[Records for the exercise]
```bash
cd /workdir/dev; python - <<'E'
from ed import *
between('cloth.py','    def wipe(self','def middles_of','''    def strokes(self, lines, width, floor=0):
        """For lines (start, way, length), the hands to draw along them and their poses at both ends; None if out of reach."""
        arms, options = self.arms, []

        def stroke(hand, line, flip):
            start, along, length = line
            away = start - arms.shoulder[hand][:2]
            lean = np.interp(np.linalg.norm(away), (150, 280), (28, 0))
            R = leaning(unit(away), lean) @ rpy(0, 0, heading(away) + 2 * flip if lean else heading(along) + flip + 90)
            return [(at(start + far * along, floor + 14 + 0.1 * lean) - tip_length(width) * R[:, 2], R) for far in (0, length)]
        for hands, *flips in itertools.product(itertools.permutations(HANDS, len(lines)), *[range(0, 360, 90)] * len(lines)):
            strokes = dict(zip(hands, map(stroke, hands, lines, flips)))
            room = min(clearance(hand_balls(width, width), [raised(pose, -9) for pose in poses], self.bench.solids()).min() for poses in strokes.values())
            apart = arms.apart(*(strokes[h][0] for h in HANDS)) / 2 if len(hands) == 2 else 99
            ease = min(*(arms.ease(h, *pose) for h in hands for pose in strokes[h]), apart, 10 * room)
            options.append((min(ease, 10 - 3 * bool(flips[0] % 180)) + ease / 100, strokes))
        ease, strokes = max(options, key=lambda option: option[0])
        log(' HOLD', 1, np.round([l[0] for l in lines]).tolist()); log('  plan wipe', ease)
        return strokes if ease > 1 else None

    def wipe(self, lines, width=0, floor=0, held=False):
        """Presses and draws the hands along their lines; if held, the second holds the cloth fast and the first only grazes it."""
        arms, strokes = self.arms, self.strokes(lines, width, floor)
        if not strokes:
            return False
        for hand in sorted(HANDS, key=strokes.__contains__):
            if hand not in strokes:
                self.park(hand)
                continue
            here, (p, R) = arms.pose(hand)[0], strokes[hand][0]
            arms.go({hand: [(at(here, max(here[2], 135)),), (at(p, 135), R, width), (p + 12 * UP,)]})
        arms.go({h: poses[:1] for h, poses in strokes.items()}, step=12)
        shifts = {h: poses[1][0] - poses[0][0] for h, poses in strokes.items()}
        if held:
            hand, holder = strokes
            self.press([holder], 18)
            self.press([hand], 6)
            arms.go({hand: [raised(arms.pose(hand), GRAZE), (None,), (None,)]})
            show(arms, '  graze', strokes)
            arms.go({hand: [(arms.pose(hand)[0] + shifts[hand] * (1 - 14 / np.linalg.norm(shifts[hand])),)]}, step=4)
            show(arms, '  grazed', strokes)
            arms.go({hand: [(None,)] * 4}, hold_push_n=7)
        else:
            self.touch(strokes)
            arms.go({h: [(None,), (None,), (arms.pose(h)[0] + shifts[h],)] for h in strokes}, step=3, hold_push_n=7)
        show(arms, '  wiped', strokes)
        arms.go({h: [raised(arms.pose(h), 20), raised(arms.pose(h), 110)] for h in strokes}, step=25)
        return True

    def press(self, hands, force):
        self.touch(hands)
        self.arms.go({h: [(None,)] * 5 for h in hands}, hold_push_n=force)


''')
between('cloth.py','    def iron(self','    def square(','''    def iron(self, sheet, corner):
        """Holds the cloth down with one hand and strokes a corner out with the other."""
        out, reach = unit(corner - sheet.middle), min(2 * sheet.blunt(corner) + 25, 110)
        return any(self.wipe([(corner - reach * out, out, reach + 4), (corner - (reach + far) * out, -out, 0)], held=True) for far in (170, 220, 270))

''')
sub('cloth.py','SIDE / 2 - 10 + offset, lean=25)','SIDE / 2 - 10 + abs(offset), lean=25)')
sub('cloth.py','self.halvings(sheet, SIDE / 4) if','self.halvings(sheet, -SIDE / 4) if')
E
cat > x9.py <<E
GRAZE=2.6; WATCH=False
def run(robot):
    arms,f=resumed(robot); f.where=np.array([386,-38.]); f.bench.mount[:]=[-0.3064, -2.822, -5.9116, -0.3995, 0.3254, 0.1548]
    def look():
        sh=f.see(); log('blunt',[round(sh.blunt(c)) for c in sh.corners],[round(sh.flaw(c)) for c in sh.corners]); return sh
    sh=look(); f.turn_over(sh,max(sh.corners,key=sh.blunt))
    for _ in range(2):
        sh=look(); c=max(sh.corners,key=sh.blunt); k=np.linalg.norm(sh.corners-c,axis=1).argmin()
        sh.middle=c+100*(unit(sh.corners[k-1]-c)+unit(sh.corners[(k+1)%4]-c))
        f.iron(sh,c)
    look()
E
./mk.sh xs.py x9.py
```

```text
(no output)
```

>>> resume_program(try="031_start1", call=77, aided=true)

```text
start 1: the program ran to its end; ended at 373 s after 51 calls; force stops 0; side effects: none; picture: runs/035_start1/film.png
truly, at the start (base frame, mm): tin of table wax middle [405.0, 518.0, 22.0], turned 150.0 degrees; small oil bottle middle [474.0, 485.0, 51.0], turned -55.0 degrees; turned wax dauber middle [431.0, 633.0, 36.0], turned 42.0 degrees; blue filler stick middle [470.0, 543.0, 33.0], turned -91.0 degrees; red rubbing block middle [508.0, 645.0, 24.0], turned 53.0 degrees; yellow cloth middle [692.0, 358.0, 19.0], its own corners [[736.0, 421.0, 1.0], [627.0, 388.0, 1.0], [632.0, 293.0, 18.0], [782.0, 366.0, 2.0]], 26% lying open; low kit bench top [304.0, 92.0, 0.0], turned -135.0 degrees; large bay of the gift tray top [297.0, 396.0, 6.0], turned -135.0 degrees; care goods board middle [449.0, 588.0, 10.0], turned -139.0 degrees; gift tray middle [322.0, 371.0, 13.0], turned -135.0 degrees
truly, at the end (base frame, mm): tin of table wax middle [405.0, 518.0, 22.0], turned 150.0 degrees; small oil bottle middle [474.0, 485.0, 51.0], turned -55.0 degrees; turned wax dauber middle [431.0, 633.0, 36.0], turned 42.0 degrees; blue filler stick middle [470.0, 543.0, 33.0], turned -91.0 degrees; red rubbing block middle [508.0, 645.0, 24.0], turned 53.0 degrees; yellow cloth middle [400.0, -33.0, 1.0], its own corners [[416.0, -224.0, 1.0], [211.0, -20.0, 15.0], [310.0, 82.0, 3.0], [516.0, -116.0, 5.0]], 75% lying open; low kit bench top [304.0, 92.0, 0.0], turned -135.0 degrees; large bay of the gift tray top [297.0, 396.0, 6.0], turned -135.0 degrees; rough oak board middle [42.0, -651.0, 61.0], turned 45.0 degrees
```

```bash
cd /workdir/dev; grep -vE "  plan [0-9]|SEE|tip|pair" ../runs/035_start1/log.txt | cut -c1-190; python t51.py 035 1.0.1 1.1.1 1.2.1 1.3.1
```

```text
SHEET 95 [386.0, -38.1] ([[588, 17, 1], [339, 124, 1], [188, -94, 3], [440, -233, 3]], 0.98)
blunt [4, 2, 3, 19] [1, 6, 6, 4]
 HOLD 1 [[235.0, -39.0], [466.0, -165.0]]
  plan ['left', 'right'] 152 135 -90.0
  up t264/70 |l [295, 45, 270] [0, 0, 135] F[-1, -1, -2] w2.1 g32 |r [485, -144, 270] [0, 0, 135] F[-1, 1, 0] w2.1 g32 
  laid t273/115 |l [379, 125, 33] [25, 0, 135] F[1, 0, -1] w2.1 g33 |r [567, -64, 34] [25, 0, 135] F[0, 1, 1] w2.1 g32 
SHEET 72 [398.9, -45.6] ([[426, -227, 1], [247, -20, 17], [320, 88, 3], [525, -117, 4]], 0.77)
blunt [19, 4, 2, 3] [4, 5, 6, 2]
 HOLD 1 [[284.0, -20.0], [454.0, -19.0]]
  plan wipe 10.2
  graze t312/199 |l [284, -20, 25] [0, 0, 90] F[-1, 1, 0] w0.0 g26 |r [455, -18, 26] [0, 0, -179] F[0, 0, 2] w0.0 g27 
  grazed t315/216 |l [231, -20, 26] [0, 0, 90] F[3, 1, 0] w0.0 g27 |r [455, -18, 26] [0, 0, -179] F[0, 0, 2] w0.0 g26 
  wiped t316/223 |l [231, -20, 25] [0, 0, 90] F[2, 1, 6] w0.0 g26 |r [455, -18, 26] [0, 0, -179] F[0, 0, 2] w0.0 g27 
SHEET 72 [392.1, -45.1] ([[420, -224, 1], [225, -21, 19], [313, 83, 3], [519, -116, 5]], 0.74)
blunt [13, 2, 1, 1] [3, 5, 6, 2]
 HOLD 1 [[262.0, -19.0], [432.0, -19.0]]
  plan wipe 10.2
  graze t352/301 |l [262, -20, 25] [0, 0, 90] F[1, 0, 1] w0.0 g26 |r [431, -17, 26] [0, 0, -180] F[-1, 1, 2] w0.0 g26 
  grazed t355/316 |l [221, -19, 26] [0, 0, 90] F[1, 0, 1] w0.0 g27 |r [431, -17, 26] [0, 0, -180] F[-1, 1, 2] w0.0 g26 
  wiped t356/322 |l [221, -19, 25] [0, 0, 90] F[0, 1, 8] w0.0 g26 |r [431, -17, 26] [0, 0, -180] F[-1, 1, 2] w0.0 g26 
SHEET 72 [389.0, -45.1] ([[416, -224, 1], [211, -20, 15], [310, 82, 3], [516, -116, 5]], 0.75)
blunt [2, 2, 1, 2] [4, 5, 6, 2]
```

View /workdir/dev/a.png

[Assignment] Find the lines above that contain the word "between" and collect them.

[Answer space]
between('cloth.py','    def wipe(self','def middles_of','''    def strokes(self, lines, width, floor=0):
between('cloth.py','    def iron(self','    def square(','''    def iron(self, sheet, corner):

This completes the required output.